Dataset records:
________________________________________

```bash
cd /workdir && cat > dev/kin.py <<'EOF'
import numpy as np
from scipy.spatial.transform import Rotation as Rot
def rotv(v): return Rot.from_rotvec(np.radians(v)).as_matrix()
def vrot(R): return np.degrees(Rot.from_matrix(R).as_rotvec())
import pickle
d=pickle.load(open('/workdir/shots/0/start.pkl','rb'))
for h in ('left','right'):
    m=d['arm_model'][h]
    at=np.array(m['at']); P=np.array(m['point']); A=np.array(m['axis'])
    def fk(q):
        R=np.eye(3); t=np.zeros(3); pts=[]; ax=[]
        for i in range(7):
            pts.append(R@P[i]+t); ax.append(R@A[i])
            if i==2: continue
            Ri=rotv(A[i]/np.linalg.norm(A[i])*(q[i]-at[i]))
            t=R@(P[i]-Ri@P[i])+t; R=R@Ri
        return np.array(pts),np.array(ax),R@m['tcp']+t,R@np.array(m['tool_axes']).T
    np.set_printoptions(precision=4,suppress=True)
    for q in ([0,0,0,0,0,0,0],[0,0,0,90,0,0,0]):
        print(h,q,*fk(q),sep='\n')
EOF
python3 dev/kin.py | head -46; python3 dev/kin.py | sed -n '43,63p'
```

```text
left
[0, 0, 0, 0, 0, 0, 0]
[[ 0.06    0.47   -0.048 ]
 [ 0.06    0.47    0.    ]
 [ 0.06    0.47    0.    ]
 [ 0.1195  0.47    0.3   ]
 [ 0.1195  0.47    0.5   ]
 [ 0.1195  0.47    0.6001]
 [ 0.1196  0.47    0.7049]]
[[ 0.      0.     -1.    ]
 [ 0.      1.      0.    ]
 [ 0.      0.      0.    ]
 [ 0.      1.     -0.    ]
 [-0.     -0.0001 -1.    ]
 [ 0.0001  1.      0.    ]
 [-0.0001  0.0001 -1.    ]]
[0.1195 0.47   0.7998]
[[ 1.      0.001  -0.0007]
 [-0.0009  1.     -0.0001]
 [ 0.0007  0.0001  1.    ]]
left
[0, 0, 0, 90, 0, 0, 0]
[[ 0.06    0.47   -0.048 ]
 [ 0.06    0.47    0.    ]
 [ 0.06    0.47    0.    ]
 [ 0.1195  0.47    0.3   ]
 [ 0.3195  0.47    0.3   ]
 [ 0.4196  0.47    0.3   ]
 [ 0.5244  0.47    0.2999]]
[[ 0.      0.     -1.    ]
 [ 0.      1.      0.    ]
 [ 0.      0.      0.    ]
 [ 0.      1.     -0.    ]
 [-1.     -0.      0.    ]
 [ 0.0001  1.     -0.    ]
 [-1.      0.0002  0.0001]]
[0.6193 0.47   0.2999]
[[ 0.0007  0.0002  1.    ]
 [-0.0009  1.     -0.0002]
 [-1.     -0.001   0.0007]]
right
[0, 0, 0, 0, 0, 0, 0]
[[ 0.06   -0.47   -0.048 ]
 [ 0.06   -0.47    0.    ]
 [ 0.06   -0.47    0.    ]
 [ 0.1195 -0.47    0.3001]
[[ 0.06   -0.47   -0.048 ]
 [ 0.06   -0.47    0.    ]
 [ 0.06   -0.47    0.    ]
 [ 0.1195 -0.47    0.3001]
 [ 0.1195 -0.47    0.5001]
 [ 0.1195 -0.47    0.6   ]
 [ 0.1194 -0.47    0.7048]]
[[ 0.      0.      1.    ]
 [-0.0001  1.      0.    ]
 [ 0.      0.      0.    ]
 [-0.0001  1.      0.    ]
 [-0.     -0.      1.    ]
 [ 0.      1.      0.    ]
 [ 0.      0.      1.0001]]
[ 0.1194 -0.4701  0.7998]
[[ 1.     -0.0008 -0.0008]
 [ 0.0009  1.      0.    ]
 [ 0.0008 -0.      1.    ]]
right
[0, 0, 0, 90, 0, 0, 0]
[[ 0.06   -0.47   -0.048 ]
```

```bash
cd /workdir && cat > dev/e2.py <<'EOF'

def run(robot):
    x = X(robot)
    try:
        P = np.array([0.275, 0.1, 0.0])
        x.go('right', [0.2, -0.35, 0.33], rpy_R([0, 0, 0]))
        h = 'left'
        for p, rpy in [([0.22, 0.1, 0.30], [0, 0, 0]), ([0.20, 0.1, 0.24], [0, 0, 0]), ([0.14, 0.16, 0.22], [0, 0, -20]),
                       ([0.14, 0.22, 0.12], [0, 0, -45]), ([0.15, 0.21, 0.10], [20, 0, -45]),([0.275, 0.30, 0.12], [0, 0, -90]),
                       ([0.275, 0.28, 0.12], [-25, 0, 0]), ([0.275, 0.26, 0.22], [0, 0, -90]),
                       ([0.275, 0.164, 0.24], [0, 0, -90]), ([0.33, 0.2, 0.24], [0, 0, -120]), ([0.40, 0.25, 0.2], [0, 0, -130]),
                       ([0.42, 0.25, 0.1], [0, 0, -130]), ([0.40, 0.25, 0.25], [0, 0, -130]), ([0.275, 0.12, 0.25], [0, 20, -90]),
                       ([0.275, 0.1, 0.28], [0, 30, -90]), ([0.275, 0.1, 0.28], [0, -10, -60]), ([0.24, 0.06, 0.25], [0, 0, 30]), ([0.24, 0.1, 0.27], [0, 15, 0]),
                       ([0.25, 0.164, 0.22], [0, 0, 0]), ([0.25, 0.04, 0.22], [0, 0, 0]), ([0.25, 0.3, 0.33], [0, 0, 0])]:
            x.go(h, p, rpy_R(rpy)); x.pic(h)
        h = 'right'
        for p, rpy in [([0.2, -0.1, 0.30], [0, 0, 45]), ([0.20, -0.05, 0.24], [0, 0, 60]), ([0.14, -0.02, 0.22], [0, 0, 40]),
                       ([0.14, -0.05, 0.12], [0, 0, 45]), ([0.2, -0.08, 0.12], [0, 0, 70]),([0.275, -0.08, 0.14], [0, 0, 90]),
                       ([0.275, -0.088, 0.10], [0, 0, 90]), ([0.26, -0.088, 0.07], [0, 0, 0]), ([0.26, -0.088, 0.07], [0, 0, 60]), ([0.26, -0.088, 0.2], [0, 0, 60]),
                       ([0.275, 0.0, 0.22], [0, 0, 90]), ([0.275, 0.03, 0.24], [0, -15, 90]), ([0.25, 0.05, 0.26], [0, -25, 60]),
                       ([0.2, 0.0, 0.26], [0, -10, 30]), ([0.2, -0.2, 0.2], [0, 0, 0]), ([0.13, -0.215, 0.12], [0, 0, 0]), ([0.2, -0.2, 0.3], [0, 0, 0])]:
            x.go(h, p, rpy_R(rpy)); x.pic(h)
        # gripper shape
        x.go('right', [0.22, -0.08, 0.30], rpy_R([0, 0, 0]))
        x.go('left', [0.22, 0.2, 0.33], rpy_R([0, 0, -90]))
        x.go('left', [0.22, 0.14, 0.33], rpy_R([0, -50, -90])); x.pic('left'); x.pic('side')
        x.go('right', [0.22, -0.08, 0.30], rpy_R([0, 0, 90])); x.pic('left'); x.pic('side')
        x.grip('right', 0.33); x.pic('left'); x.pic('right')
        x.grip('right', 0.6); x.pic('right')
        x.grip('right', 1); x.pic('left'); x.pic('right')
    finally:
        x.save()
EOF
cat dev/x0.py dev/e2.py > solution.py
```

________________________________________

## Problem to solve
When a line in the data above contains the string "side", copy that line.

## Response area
        x.go('left', [0.22, 0.14, 0.33], rpy_R([0, -50, -90])); x.pic('left'); x.pic('side')
        x.go('right', [0.22, -0.08, 0.30], rpy_R([0, 0, 90])); x.pic('left'); x.pic('side')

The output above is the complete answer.